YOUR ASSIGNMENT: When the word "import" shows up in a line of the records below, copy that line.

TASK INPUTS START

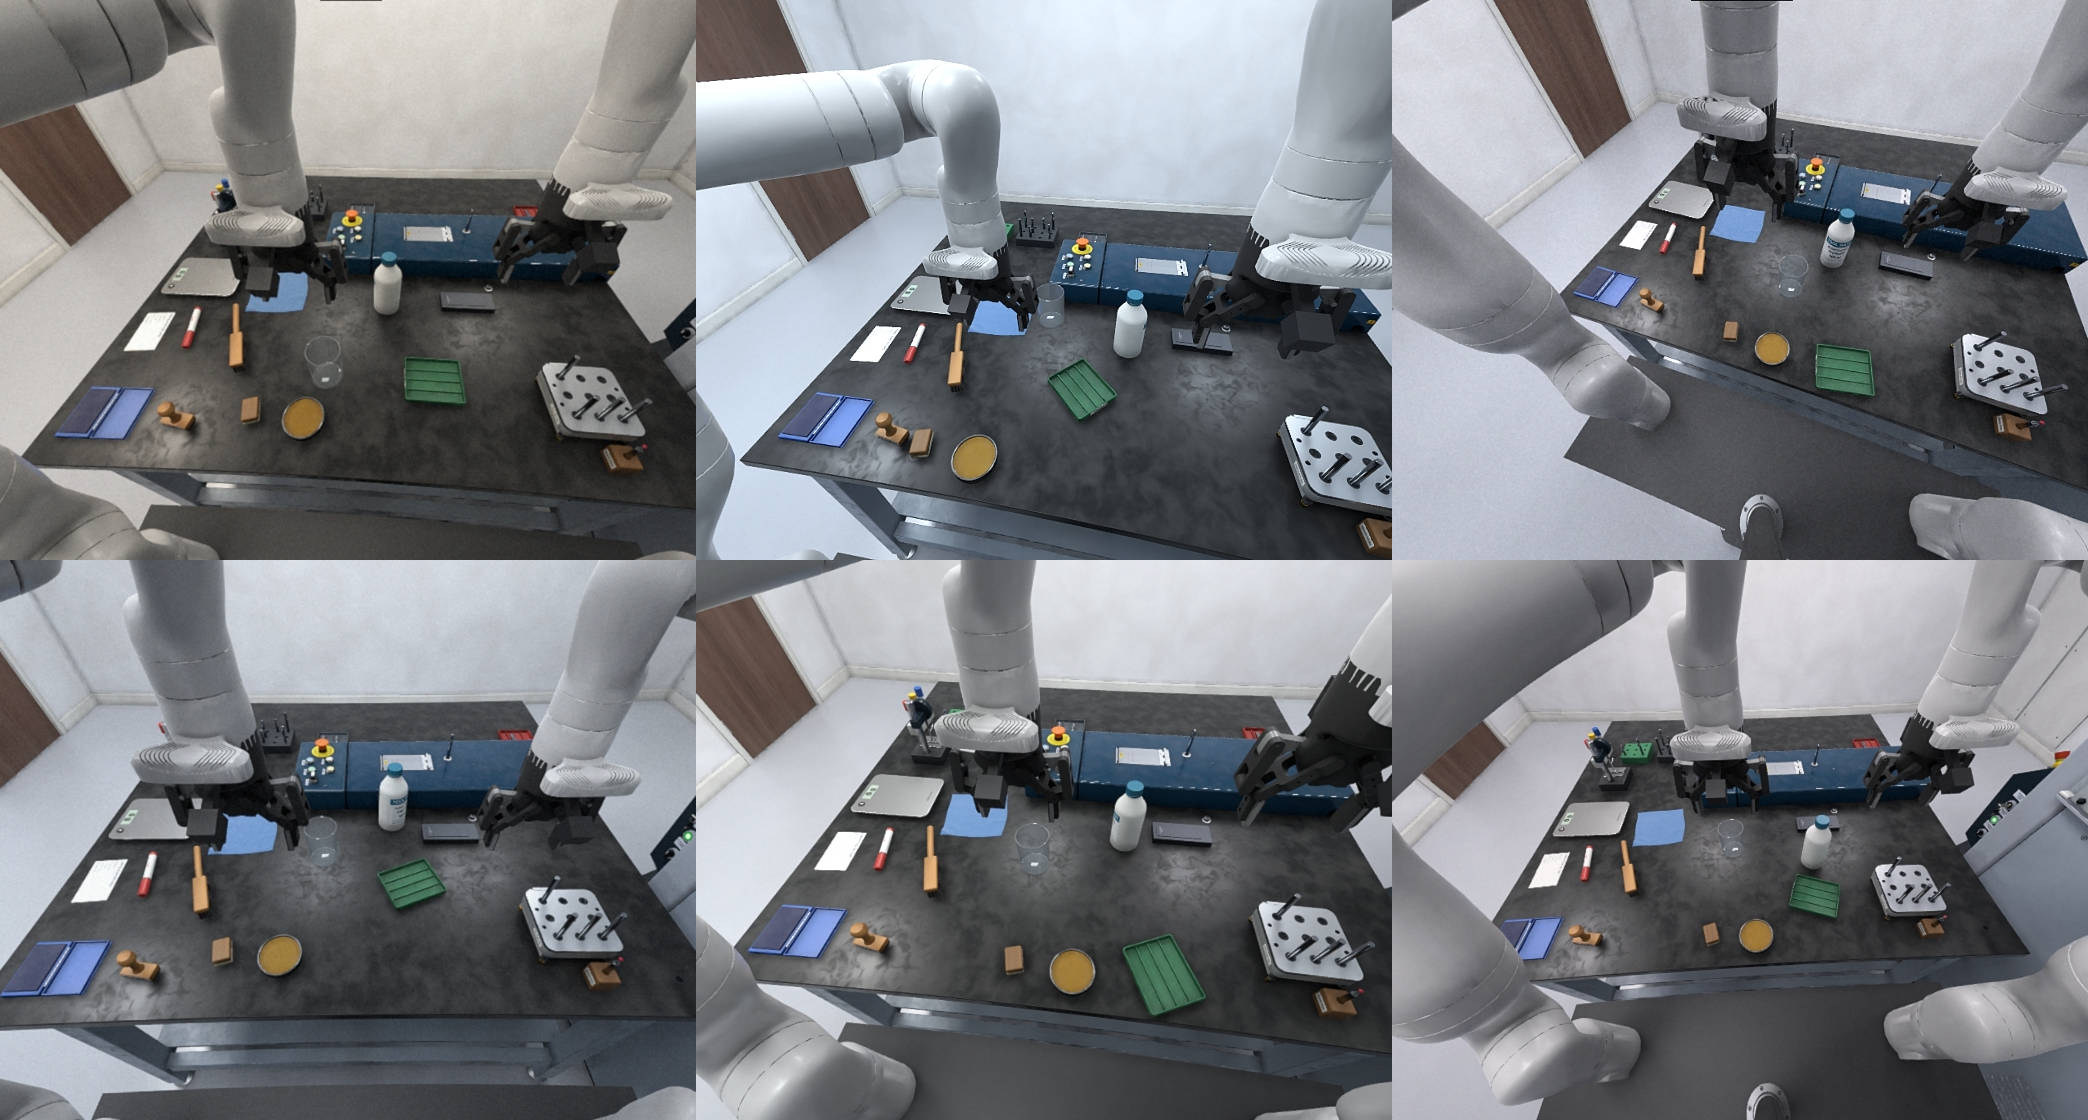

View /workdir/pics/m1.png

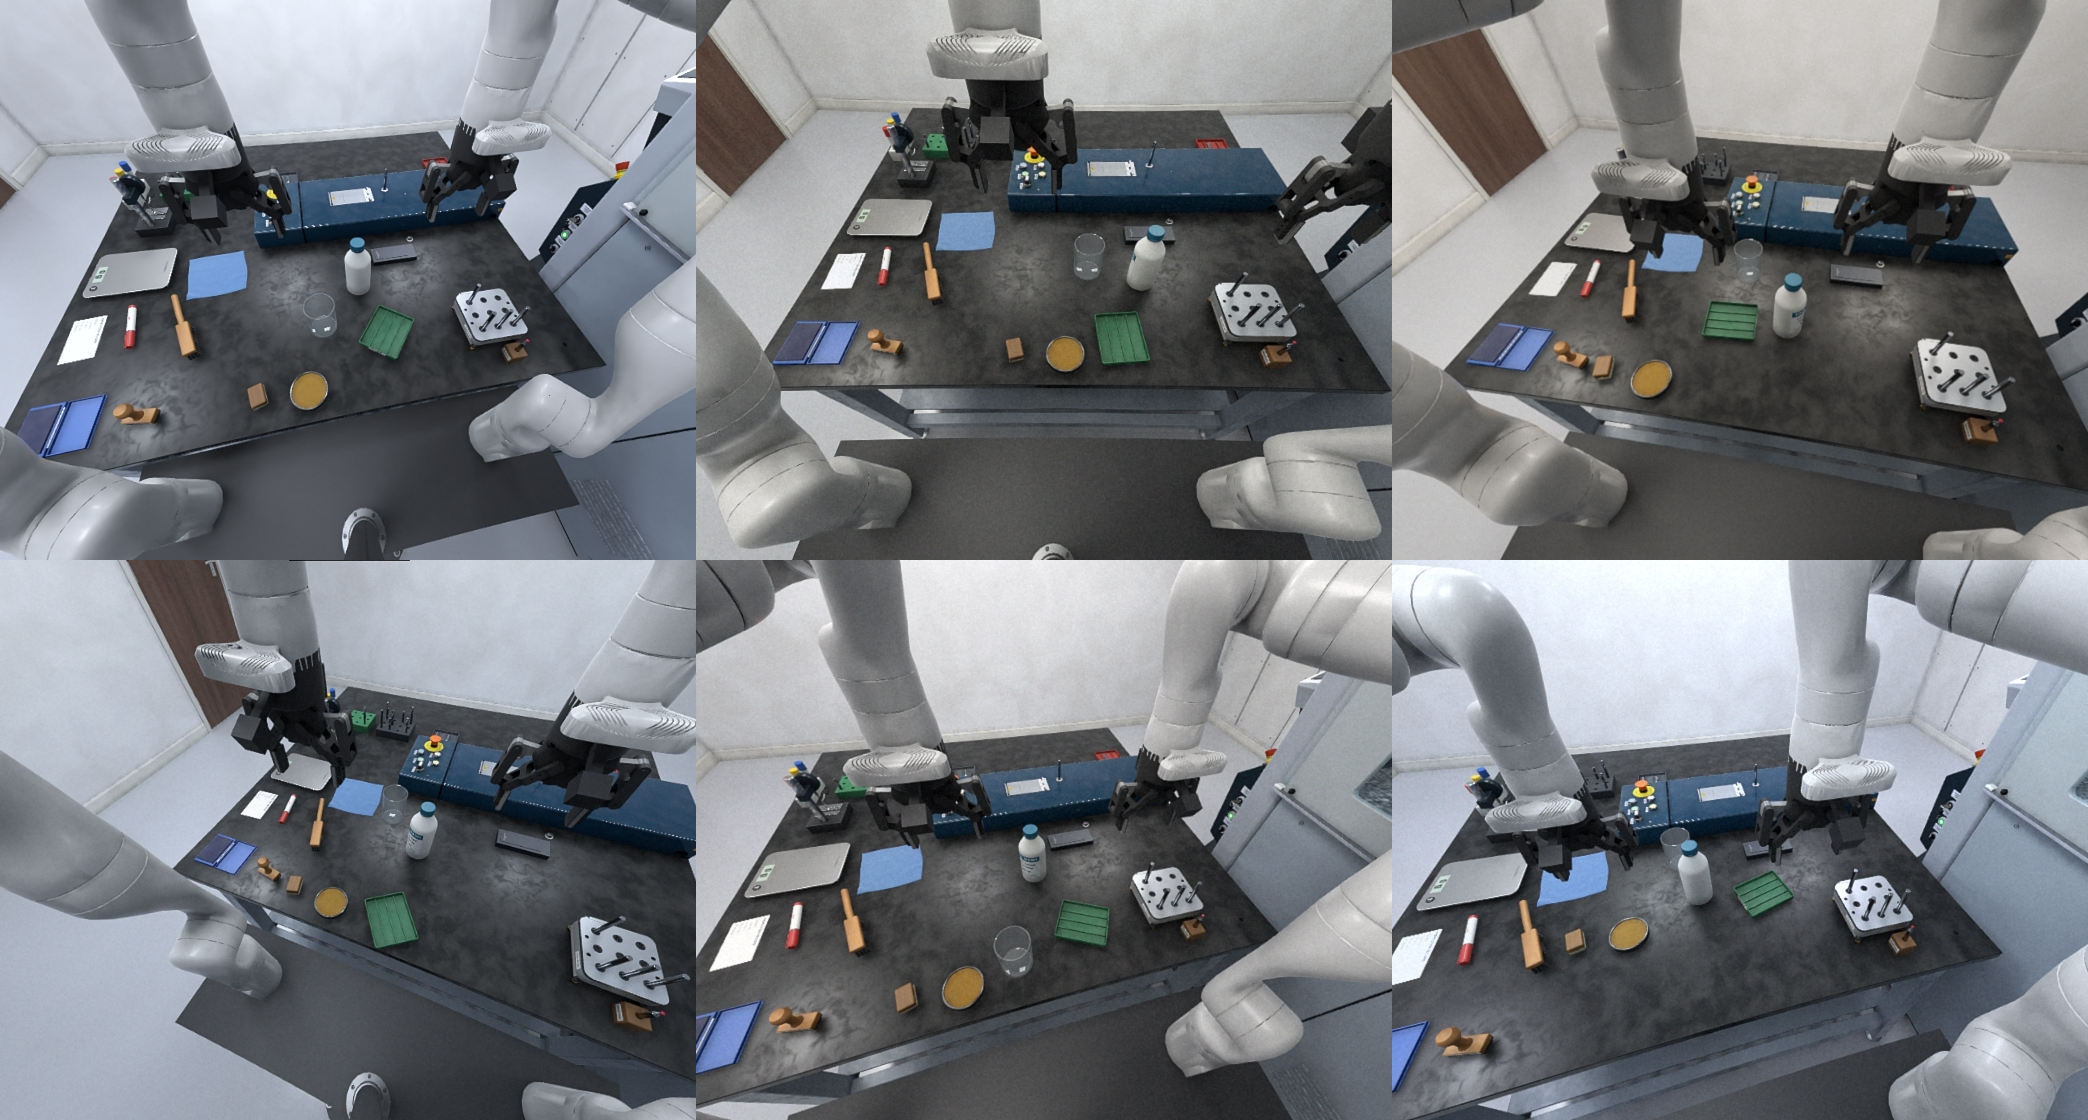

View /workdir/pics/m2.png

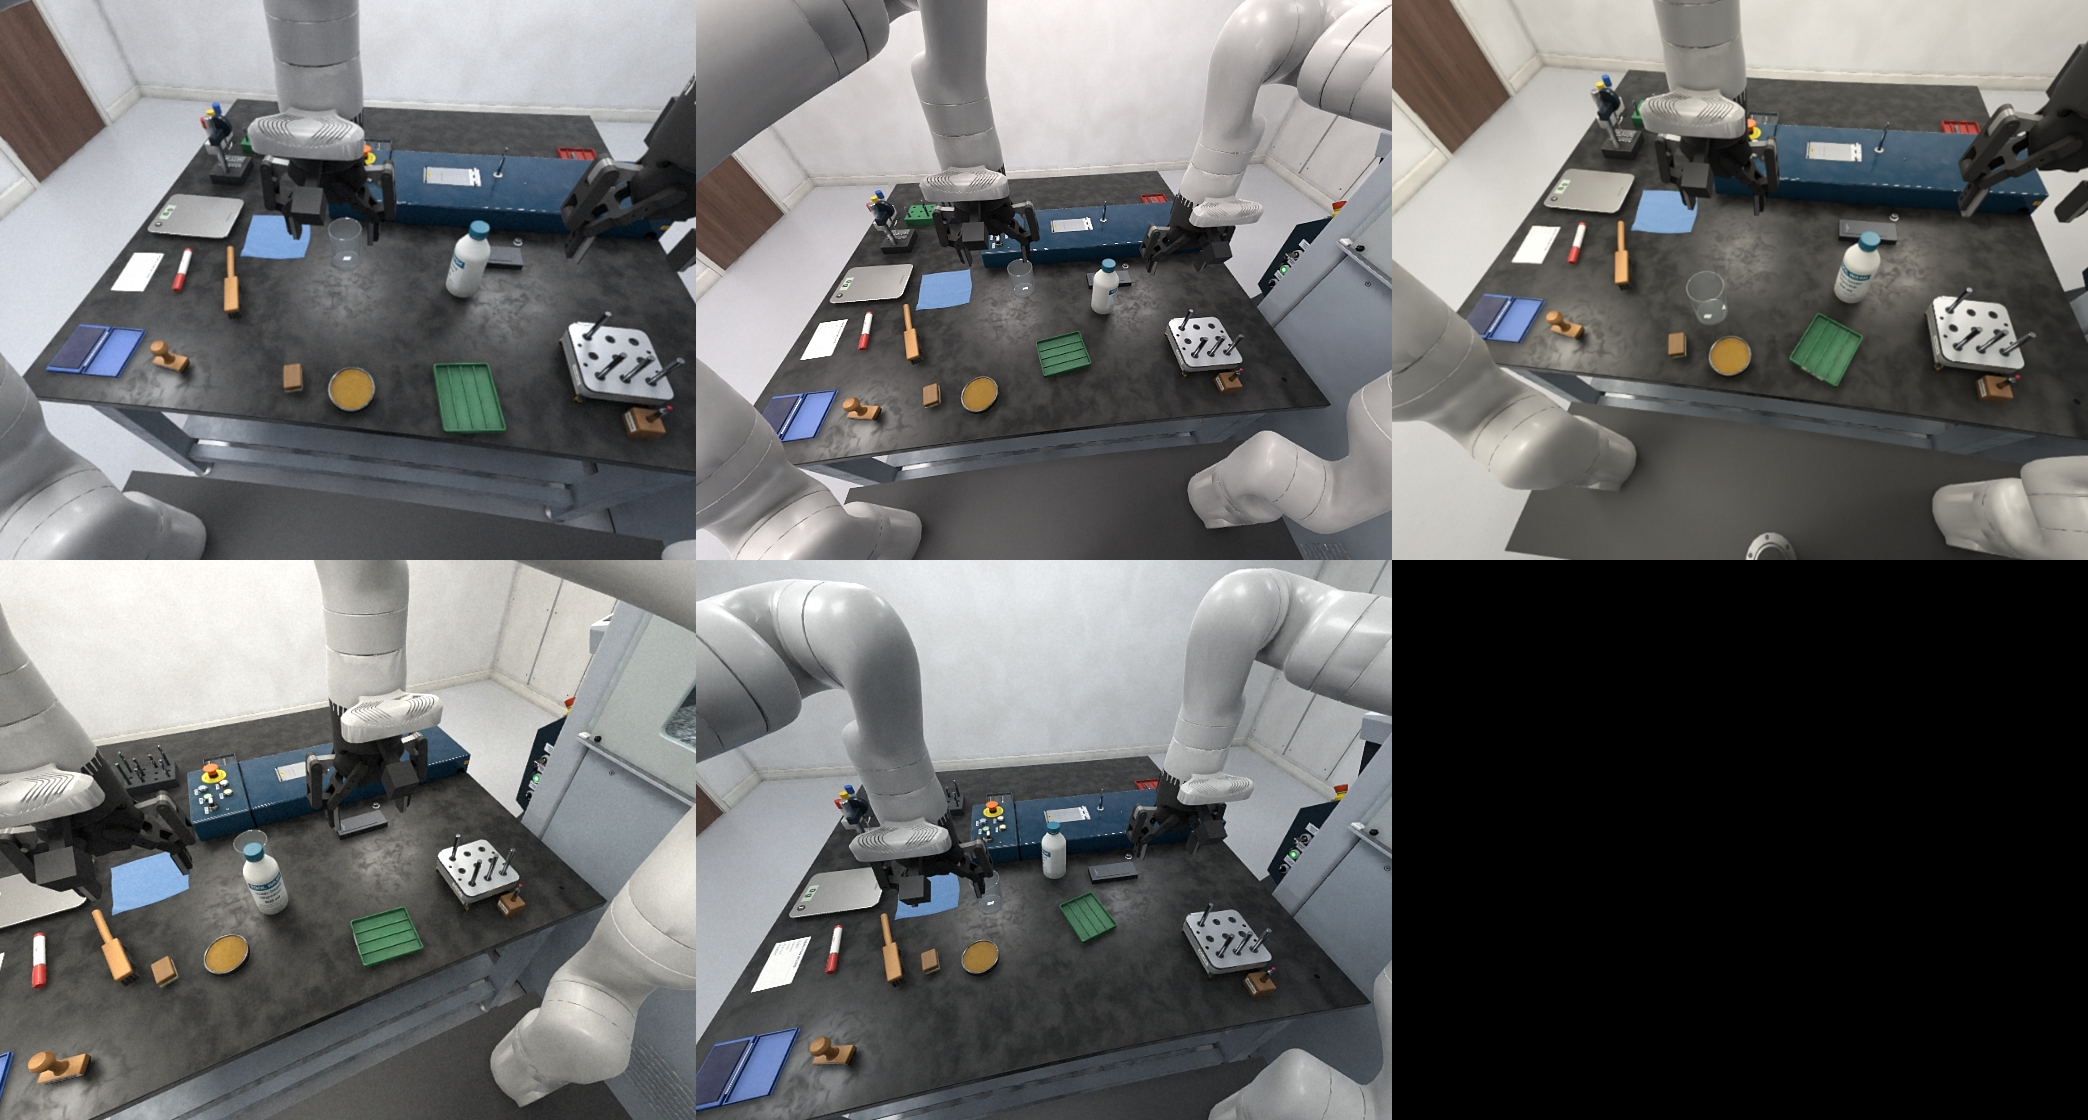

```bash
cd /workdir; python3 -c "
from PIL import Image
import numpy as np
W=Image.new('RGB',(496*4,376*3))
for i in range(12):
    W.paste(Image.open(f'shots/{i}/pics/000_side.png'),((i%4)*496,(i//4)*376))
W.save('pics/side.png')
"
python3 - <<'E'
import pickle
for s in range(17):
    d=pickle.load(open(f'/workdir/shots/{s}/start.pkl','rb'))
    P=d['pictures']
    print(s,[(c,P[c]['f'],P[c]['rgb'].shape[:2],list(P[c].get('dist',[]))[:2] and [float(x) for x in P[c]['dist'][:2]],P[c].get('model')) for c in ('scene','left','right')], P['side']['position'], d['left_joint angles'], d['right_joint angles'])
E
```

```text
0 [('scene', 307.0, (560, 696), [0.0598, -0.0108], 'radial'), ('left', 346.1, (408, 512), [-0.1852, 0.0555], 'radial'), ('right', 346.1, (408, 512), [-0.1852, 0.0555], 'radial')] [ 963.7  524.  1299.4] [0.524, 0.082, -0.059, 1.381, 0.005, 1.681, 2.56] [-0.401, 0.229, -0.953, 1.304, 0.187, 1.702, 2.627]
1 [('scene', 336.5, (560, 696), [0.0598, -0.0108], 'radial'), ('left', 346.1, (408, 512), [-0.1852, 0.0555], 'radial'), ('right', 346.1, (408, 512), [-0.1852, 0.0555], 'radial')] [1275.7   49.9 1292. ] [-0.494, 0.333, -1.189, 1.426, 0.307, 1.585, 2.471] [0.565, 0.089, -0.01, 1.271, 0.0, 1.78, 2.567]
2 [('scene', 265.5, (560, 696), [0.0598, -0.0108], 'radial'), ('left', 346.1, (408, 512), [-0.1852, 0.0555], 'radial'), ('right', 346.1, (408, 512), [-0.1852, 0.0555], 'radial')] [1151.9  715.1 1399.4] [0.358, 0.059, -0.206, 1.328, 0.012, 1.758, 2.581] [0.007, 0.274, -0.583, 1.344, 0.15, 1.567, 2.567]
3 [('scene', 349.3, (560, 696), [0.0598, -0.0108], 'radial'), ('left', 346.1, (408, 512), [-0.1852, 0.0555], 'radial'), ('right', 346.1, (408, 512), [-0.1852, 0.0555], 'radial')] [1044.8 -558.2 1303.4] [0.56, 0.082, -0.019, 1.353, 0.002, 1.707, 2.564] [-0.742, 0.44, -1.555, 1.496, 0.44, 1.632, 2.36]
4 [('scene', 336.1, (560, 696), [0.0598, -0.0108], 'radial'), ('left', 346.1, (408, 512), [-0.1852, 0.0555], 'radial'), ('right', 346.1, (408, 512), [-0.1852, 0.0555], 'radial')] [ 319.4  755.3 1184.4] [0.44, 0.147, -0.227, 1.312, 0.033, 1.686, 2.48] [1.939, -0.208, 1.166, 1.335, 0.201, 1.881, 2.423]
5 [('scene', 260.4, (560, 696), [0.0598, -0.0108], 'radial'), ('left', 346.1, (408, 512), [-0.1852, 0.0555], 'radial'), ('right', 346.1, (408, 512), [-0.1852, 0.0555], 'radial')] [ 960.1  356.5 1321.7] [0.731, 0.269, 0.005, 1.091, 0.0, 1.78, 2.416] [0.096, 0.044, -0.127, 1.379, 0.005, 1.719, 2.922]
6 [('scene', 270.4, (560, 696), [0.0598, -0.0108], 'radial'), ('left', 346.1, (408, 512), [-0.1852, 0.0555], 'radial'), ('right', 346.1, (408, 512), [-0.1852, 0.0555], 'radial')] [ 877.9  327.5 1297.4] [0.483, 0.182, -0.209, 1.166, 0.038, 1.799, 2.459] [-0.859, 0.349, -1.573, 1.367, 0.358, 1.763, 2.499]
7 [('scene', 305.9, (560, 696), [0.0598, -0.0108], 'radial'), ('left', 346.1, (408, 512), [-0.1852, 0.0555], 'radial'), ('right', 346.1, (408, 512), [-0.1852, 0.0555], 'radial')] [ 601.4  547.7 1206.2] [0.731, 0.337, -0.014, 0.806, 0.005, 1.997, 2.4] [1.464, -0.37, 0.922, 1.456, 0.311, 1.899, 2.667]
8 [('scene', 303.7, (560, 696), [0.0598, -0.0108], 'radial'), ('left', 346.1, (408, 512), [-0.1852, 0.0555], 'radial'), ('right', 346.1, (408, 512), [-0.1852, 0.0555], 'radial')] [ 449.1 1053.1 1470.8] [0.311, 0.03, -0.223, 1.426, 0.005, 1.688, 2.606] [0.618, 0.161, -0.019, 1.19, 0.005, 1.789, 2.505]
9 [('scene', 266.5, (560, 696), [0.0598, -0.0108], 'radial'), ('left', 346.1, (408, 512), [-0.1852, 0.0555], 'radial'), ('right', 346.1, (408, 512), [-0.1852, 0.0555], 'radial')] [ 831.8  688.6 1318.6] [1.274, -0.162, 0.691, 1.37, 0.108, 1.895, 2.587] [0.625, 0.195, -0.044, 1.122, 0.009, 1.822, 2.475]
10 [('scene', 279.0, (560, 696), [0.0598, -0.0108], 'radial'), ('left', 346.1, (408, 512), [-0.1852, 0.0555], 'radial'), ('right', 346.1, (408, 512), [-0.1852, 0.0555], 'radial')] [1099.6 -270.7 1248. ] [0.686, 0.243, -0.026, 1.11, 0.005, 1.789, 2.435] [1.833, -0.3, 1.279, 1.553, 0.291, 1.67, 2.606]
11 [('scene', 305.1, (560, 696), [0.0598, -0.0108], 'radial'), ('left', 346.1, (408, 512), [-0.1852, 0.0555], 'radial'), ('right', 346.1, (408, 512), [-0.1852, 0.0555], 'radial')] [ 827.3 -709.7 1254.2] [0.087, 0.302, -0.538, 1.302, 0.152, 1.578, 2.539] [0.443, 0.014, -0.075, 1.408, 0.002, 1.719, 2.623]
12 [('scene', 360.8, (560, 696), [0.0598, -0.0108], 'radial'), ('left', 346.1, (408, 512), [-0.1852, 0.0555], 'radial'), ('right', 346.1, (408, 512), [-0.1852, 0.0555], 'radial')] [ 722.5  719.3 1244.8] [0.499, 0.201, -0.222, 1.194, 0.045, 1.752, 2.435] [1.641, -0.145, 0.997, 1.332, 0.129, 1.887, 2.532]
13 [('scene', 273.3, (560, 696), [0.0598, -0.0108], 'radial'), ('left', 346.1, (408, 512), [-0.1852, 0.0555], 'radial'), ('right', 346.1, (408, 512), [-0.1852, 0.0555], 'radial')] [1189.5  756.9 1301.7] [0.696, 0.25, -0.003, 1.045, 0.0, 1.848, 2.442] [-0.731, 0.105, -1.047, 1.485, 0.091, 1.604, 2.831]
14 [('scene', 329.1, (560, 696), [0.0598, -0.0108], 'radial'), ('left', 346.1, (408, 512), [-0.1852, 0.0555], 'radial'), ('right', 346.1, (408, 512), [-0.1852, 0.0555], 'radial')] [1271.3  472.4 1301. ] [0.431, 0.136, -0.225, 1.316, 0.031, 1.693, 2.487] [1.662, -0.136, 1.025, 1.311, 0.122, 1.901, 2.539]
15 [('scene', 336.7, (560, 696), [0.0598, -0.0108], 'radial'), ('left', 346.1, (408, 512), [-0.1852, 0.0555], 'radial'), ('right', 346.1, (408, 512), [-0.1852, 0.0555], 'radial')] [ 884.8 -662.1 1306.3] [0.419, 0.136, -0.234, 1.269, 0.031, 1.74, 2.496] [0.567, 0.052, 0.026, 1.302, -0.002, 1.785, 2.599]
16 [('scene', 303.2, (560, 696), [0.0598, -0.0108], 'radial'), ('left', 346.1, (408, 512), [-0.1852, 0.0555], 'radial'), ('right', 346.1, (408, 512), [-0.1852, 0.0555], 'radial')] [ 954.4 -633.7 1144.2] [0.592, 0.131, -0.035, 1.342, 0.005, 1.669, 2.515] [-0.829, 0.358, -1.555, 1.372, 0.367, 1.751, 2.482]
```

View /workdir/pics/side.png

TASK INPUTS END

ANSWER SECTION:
from PIL import Image
import numpy as np
import pickle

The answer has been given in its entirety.